A direct tax of $9,999, &c. on the District of Columbia.
Act of Feb. 27, 1815, ch. 60.
Sec. 4. And be it further enacted, That a direct tax of nine thousand nine hundred and ninety-nine dollars, and twenty cents be, and the same is hereby laid upon the District of Columbia, for the year one thousand eight hundred and sixteen, and all the provisions of the act entitled “An act to provide additional revenues for defraying the expenses of government and maintaining the public credit, by laying a direct tax upon the District of Columbia,” passed on the twenty-seventh day of February, in the year one thousand eight hundred and fifteen, except so far as the same have been varied by subsequent acts, shall be held to apply to the assessment and collection of the direct tax which is herein before laid upon the said district.

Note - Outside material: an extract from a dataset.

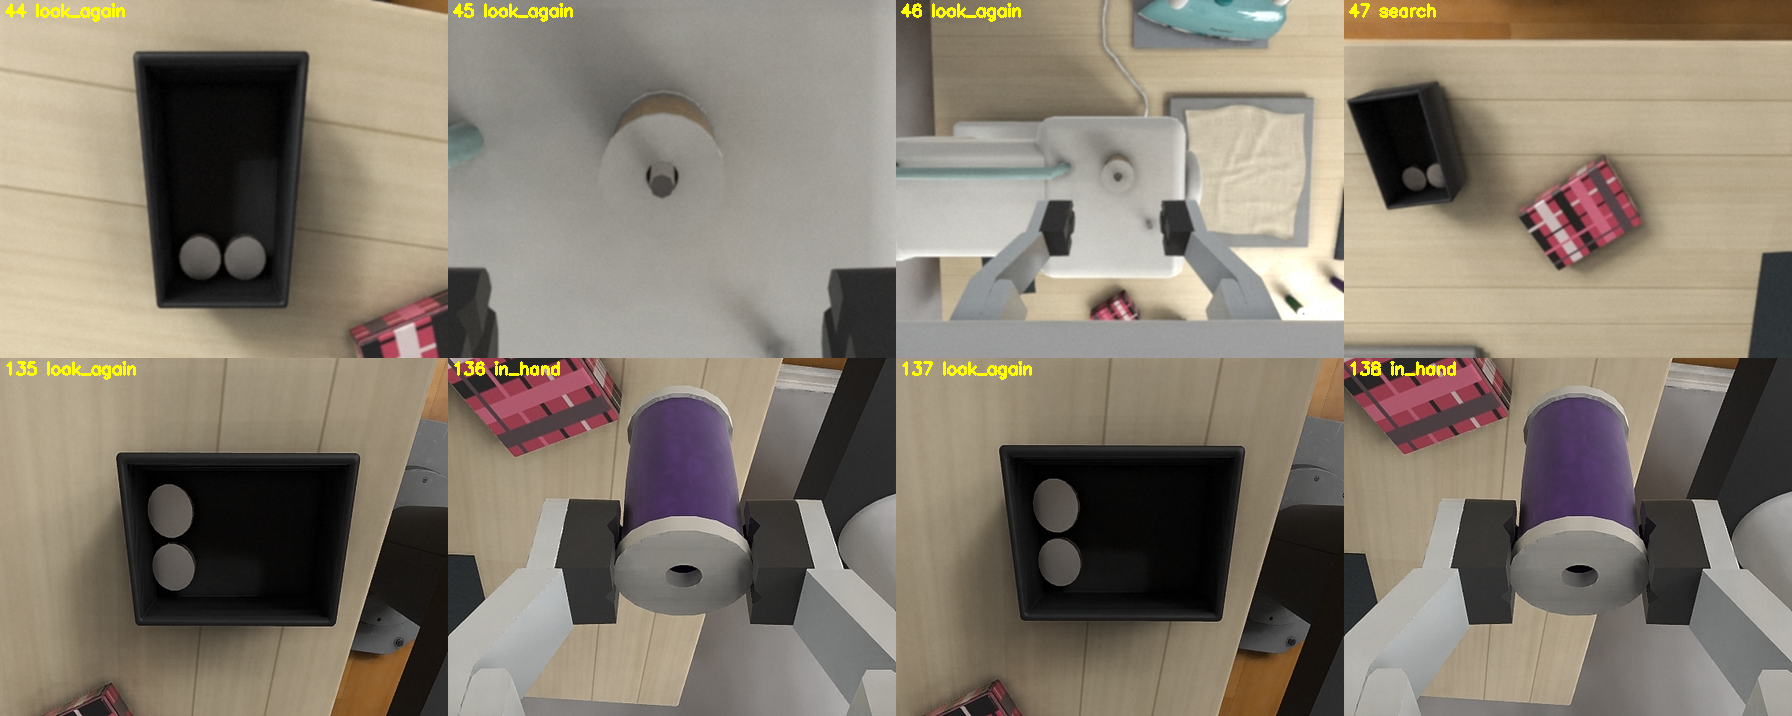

Secretary of the Treasury may give directions for suspending the execution of this law in those states which assume the payment of their quotas of direct tax.Sec. 5. And be it further enacted, That whenever the Secretary of the Treasury shall be duly advise of the assumption by any state of the payment of its quota of the said direct tax, he shall give directions to the assessors of such state to suspend the further execution of their respective offices in relation to this act: provided, that if any state, so assuming the payment of its quota of said direct tax, shall fail to pay the same at the time fixed upon for such payment, the Secretary of the Treasury shall instruct the assessors of said state to proceed in the execution of their respective duties, in relation to this act.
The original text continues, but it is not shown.